Клара отдала автомат Ивашову и отошла к столику с едой. Что-то взяв оттуда, она вернулась, и ученый увидел, что в ее руках поблескивает маленький шприц. Мейер глухо замычал и начал с остервенением дергаться и мотать головой.
— Страшно? — с презрением спросила Клара, — а каково было всем тем, кого ты погубил, подлец?
Александр испугался, что ремни на теле извивающегося Мейера развяжутся, и наклонился к нему. Но увидел, что те держатся крепко.
— Это амнезия? — спросил он, повернувшись к девушке.
— Да, — ответила она, неотрывно глядя в глаза Отто.
Тот вдруг затих и закрыл глаза, словно впал в коматозное состояние.
— Это тебе за всех тех, кто стал твоей жертвой! — сказала Клара и прямо через комбинезон вонзила иглу в руку Мейера.
Тот вскрикнул, дернувшись всем телом, и тут же снова затих.
— Зачем? — повернулся Александр к девушке, — зачем ты это сделала?

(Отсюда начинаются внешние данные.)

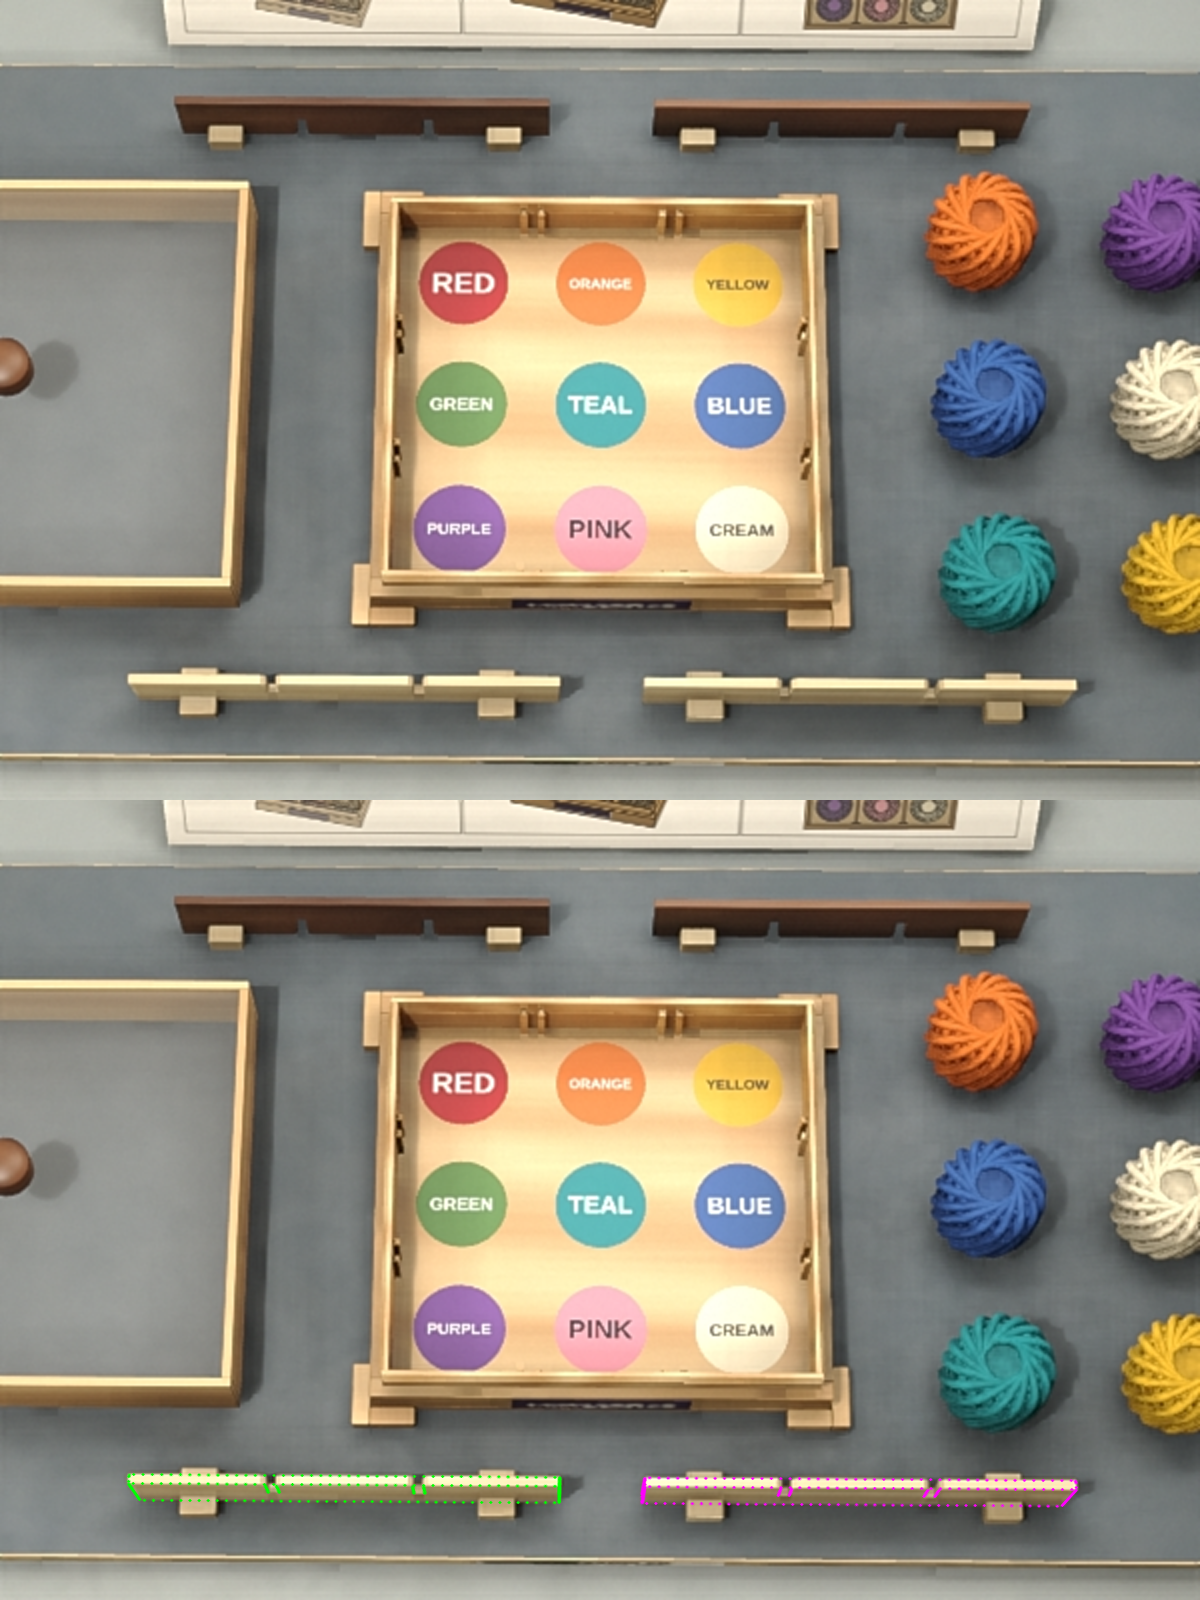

— Я выполняю поручение, — ответила она. — А кроме того, почему мне надо его жалеть? Я прожила в застенках ТНУ достаточно, чтобы ненавидеть всех этих «свободных технократов»! Пусть теперь они повозятся в поисках противоядия, чтобы спасти этого пса! Будет хоть одно благое дело.
Клара перешагнула через неподвижное тело Мейера и подняла свой автомат, повесила его на плечо.
— Пора, Саша!
— Пора! — эхом отозвался он и, достав из кармана обруч с диском, начал прилаживать его.
Обруч плотно лег на голову, а диск, оказавшись между бровями, приятно охладил лоб. В то же мгновение у него слегка закружилась голова и в междубровье что-то запульсировало. Потом пришла теплая мягкая вол-на и возникло чувство, будто все его тело нагревается, оставляя холодной голову.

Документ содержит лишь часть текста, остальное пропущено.